If the success of an organism is measured by the spread of its genes, then in a curious way the green glowing jellyfish is very successful indeed. Its remarkable protein may even make its mark beyond biology. A recent study, published in Nature, showed that individual GFP molecules blink on and off every few seconds. Each blinking molecule eventually enters a dark state, but exposure to light triggers the blinking process again. The authors of this study envisage using GFP molecules as optical switches or storage elements in microscopic supercomputers of the future.

What other marvellous tools like GFP lie awaiting discovery in Earth's myriad unusual life forms? Unless we continue looking, we will never know.
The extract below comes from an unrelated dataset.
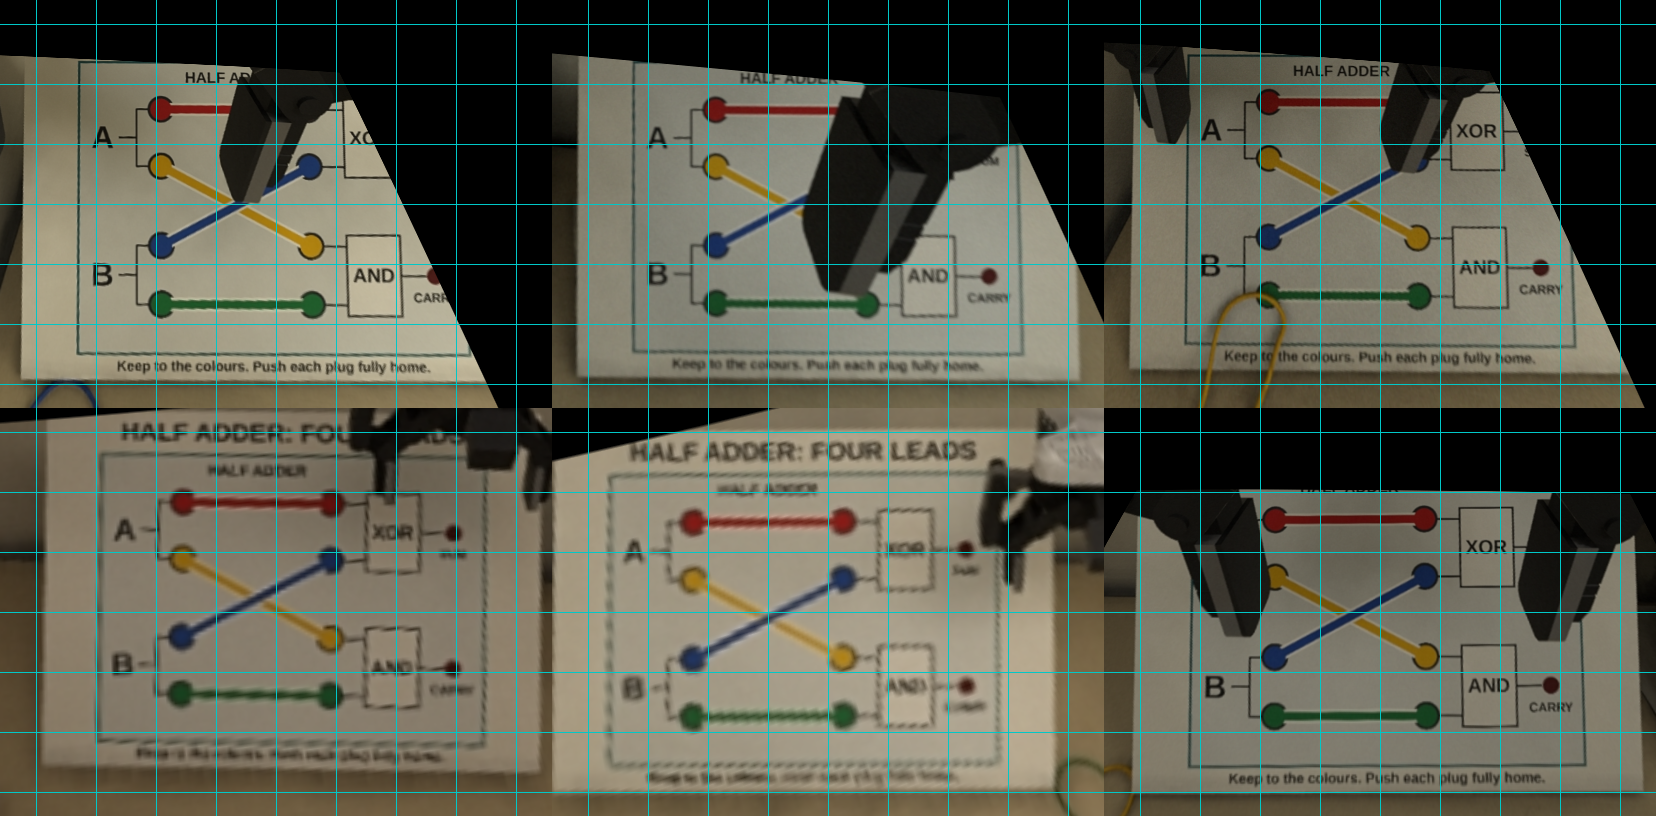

But, ironically, the kind of research that gave the world GFP is most vulnerable to cost cutting by myopic politicians and science administrators. It is precisely the kind of work that led Nobel laureate Joshua Lederberg, one of the founders of molecular biology, to state "the best way to achieve scientific progress is to resist the temptation to control it".

Time and again, we see the most important discoveries come from the most unexpected and unpredictable places. From the jellyfish of Friday Harbor came a green, glowing revolution that has enveloped the biologists world. That is science at its most wonderful. Hail Aequorea victoria!

Dr Martin Kennedy works in the Cytogenetics and Molecular Oncology Unit, Christchurch School of Medicine.